【もっと能登!臨床美術〜活動報告】
- 7月6日
- 読了時間: 4分
更新日:7月11日
能登の復興支援にご寄付をいただきありがとうございます。
2024年5月から被災地の心のケアとして、石川県の臨床美術士の方々と協力しながら能登での講座を実施しています。ボランティアの臨床美術士も全国から参加し、現在は奥能登の岩井戸公民館、小間生公民館、柳田仮設集会所での3講座は月1回の定例開催、約40名ほどの方が臨床美術を毎月楽しんで下さってます。
財政的にはART Alongの独自の寄付活動や補助金、日本臨床美術協会を通じて頂いた補助金、昨年READYFORで取り組んだクラウドファンディングからのご寄付などで、画材や画材運搬のガソリン代、ボランティア交通費(一律2000円)などを賄っています。
ART Alongは臨床美術士の人材調整と経理を担当しています。
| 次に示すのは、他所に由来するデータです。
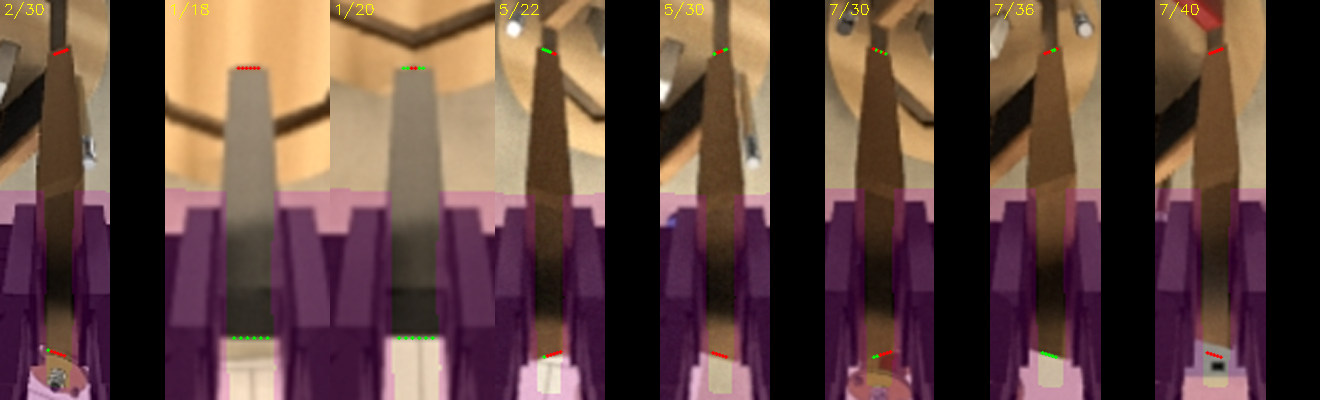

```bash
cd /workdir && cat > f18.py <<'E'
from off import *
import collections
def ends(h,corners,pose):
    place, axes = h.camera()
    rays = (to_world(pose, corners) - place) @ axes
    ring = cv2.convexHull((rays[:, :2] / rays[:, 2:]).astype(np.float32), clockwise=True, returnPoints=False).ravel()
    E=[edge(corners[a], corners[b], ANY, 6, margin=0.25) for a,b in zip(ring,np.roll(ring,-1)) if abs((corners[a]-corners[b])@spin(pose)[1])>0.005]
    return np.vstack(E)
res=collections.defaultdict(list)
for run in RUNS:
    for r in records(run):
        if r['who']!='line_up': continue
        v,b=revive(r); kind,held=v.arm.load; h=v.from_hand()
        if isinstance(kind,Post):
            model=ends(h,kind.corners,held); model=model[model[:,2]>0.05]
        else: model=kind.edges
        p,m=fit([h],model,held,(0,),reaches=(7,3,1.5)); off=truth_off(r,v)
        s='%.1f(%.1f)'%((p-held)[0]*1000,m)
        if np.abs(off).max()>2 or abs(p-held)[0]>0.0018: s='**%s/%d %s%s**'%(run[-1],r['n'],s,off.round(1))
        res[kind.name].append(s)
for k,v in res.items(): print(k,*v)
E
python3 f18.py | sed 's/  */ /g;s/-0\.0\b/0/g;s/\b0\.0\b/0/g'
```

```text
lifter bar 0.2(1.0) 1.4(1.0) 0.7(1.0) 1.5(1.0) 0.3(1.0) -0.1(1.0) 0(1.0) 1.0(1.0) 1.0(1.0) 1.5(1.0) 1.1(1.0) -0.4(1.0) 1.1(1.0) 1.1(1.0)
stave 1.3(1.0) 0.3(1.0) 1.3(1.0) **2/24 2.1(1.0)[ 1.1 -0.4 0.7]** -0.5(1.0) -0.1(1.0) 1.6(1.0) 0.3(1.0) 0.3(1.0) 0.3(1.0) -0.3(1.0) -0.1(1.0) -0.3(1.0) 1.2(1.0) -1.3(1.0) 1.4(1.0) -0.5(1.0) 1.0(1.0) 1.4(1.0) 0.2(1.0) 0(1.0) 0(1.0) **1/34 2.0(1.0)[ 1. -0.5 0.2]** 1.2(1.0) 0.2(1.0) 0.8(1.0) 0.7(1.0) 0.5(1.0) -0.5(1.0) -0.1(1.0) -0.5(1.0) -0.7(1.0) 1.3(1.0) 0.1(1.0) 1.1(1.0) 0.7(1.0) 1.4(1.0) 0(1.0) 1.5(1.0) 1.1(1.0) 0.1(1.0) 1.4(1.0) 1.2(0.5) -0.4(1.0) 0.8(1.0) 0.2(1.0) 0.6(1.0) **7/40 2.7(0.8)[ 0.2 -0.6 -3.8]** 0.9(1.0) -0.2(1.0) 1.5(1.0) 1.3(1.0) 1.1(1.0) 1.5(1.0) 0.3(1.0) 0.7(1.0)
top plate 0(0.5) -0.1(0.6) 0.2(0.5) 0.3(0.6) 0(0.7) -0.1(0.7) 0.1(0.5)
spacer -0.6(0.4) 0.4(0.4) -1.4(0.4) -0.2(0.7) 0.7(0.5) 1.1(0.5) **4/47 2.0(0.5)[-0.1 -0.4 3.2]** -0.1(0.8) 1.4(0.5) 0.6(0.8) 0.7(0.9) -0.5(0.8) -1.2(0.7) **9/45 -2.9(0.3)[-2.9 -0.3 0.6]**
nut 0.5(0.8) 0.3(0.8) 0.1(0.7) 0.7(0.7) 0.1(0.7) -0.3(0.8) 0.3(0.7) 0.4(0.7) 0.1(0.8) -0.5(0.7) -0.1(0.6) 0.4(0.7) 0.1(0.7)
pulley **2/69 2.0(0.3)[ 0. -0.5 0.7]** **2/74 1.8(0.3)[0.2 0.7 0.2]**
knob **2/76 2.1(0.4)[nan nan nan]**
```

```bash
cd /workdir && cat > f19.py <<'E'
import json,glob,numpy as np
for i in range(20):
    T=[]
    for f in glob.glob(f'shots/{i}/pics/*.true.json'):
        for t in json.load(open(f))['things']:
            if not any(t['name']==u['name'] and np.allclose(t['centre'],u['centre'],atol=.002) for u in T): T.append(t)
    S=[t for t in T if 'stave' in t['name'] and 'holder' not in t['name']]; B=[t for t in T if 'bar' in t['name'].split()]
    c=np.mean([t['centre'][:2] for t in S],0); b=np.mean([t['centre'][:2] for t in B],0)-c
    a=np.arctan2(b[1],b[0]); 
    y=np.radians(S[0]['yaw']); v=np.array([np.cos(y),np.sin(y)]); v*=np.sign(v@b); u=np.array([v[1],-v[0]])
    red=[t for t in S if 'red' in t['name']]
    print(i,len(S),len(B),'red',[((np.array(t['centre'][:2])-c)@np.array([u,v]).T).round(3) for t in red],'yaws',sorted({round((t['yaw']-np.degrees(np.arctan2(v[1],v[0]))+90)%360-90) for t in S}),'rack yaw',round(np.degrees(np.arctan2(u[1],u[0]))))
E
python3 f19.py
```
今日は6〜7月の各講座の様子を現場責任者のレポート形式でご報告します。
ぜひ今後も能登の活動を支えてくださいますようにお願いいたします。
◆岩井戸公民館 臨床美術講座 6月25日(木) 午前
「スタンピングで描く紫陽花」
参加者:16名(支援員2名、公民館主事1名、初めての参加者2名)
岩井戸公民館では、お馴染みのメンバーさんが
集まり「あんた達者やったか?」「なんとか生きとるわいね」と賑やかな会話がはずみます。会場に、ほんのりと紫陽花の甘い香りが漂います。
紫陽花を観察して、触って、感じて、五感を研ぎ澄まします。
臨床美術の冒頭は、決まって「描く?なんて無理」。
その後、メインの前田さんの丁寧なファシリテートで、みなさん、真剣、集中タイム。
紫陽花がある風景の中に、カタツムリや蝶々などの、小さな命の姿も。
愛、やさしさに溢れた紫陽花が完成しました。
みなさんに笑顔の花が咲き誇りました。

初めての参加者さんも、すごく楽しかったとの感想。久しぶりの参加者さんもワクワクしたとのことでした。
鑑賞会は、メイン、サブ、3人で行いました。

◆小間生公民館 臨床美術講座 6月25日(木) 午後
「玉ねぎを作る」
参加者 12名
時間が近づくとニコニコしながら会場に入ってくる様子を見るとなんだかホッとします。もうずっと前からの知り合いのような感覚です
さあ、今回も皆さんの笑顔を引き出すぞと気合を入れて笑顔でお迎え。本日のモデルの玉ねぎは、館長さんの自宅ファームで育った玉ねぎを提供していただきました。とっても大きくて、新鮮です。
粘土を、柔らかくしながらおしゃべり。四苦八苦しながらも玉ねぎが完成。
匂い、香りなどを色に変換してマイ玉ねぎを作ります。皆さんの集中タイムです。
とっても可愛いくて愛おしいくらいの素敵な玉ねぎが完成です。
そして恒例のほめほめタイム
一人一人の作品を見ながら感じたこと伝えあっていらしゃいました。褒められる事は幾つになっても嬉しいものですね。はにかんだような表情が最高でした。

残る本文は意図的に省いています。